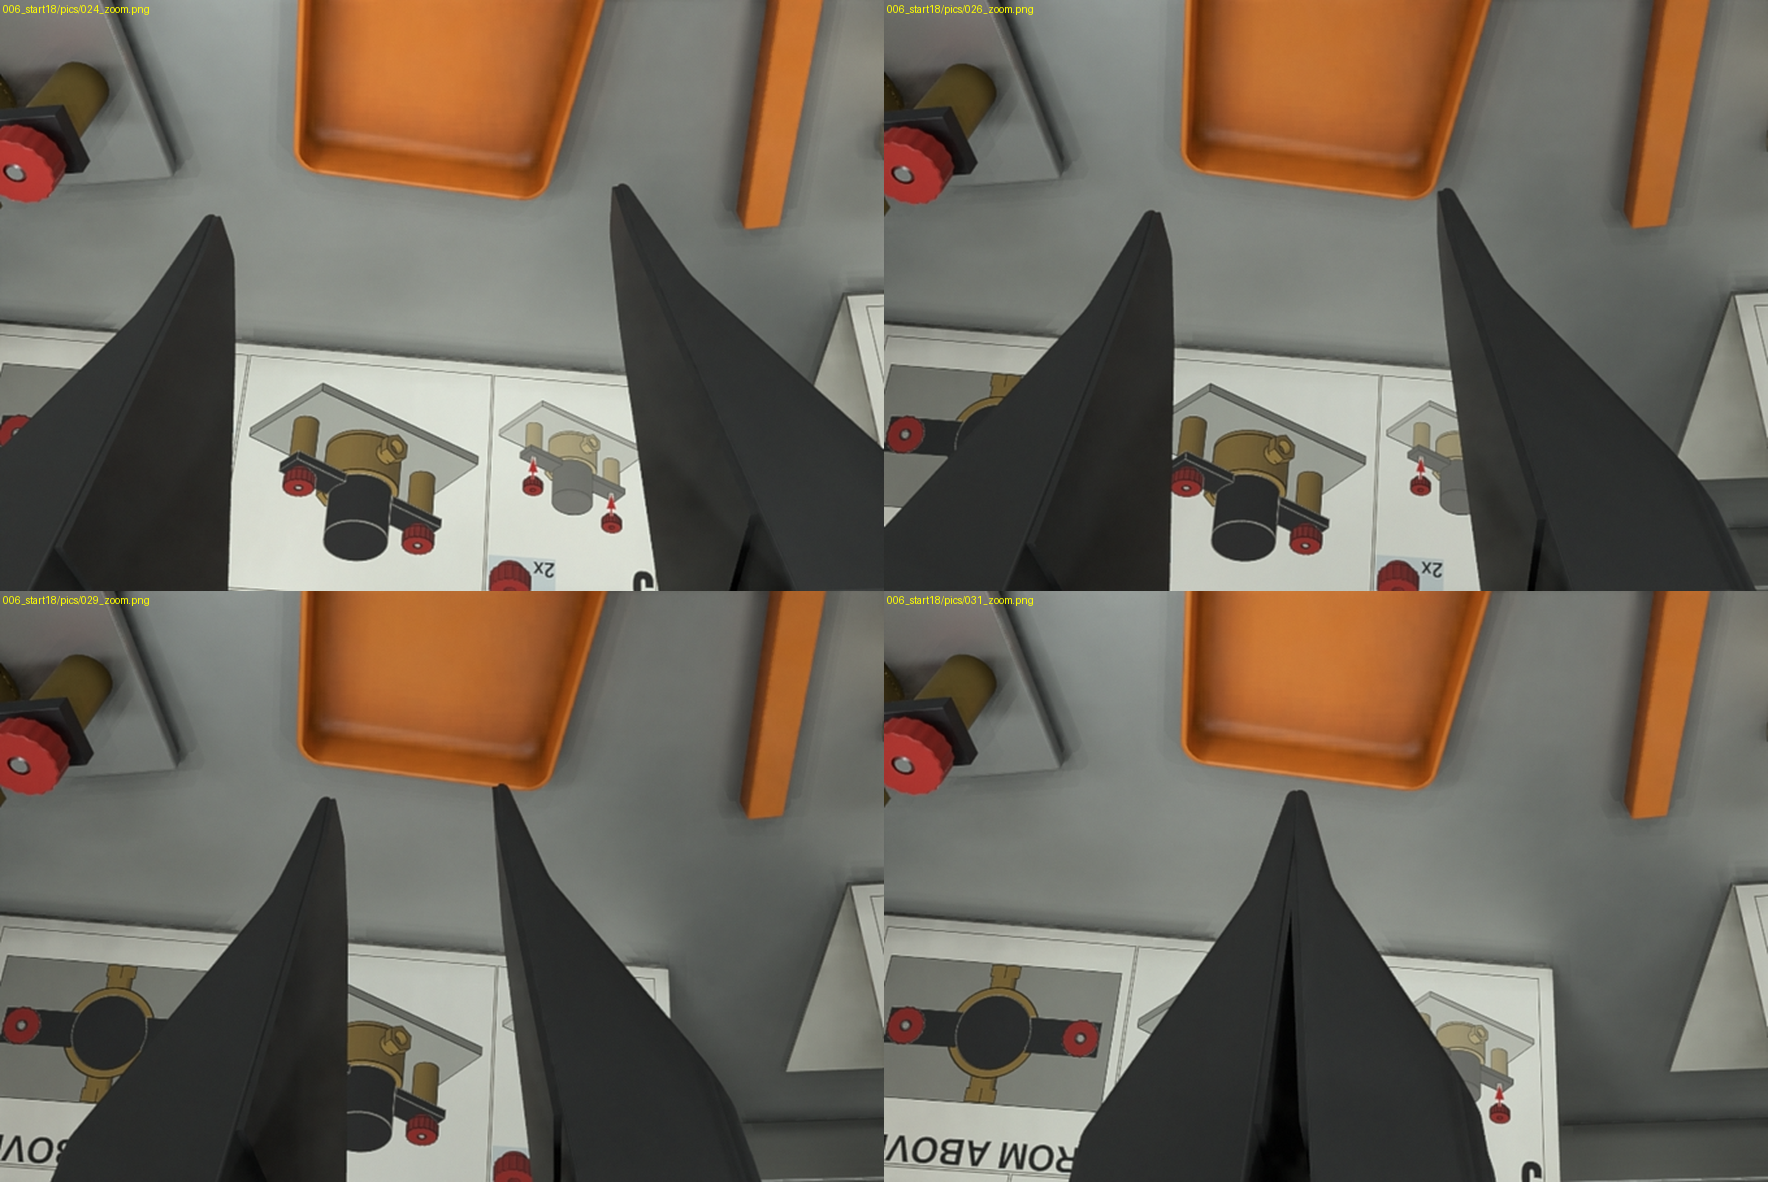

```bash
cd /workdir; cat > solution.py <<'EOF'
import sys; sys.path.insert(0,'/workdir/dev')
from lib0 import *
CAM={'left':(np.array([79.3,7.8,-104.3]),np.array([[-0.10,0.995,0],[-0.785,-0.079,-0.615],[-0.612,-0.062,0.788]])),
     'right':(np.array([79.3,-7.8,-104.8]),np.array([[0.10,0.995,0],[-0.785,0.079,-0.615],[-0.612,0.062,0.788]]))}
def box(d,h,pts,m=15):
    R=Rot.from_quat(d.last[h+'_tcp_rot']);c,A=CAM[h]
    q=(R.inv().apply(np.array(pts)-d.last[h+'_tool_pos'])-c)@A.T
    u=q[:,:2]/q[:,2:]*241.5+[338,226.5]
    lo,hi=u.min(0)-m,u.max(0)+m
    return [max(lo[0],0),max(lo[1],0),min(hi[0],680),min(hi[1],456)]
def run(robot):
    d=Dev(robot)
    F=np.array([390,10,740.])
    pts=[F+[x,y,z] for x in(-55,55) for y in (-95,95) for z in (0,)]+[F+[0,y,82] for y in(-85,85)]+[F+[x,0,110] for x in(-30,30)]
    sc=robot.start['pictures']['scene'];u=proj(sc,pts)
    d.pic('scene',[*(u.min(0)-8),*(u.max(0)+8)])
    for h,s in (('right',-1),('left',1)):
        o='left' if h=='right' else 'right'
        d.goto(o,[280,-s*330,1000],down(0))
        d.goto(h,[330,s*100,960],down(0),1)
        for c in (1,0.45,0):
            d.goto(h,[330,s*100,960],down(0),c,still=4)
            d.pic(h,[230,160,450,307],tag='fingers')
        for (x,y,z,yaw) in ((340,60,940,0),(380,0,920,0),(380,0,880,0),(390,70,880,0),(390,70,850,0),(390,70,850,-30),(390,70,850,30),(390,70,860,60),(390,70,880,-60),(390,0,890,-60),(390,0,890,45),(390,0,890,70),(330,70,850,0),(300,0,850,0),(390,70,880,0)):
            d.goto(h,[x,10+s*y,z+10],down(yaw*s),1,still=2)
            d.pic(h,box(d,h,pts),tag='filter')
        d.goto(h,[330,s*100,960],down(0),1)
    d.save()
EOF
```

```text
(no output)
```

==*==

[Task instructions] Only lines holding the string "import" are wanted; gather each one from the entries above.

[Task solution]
import sys; sys.path.insert(0,'/workdir/dev')
from lib0 import *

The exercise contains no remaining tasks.